In deze Psalm wordt de eer van koning David beschreven, maar ‘over het hoofd’ van David, de geliefde wordt gesproken over de Koning, de meerdere David, de Geliefde. En van Hem wordt gezegd dat Zijn eer, dankzij Zijn heil, het heil, de heelmaking die Hij heeft aangebracht, zo groot is dat God, Jahweh Hem met majesteit en glorie heeft bekleed. Inderdaad, over de heerlijkheid van de HEERE gesproken.
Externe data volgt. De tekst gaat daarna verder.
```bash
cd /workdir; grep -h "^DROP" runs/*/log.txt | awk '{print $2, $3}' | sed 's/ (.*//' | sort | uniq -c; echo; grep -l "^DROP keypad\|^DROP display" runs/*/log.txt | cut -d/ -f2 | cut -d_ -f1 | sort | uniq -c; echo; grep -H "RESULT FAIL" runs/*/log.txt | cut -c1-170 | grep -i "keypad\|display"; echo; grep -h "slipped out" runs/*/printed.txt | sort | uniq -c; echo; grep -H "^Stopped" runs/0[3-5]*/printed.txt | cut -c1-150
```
In Psalm 49 vers 17-18, de tweede keer dat het Hebreeuwse woord in de psalmen gesproken wordt lezen we iets totaal anders:
Wees niet bevreesd, wanneer een man rijk wordt, wanneer de eer van zijn huis groot wordt, want bij zijn sterven zal hij niets van dat alles meenemen, zijn eer zal hem in het graf niet nadalen.
Je zou haast zeggen: Daar gaat onze eer. Totaal vergankelijk. Allemaal klatergoud wat er blijkt. Het heeft totaal een waarde voor de eeuwigheid. Wat een onvoorstelbaar groot contrast. Wat een deceptie.

Zeker wanneer we de derde vindplaats van het Hebreeuwse woord lezen in Psalm 72:
Geloofd zij voor eeuwig Zijn heerlijke Naam;(Letterlijk: de Naam van Zijn heerlijkheid). laat heel de aarde met Zijn heerlijkheid vervuld worden. Amen, ja, amen. Hier eindigen de gebeden van David, de zoon van Isaï.
Kijk, onze naam, onze eer, onze heerlijkheid, als we daarover al kunnen spreken is vergankelijk. Kunnen we niet meenemen in ons graf. Maar Psalm 72 en daarmee Davids laatste woorden, eindigen er mee dat de heerlijkheid van de HEERE, Jahweh, Zijn heerlijke Naam, voor eeuwig is. Onze naam, onze heerlijkheid is vergankelijk. De heerlijkheid van Zijn Naam staat voor eeuwig vast.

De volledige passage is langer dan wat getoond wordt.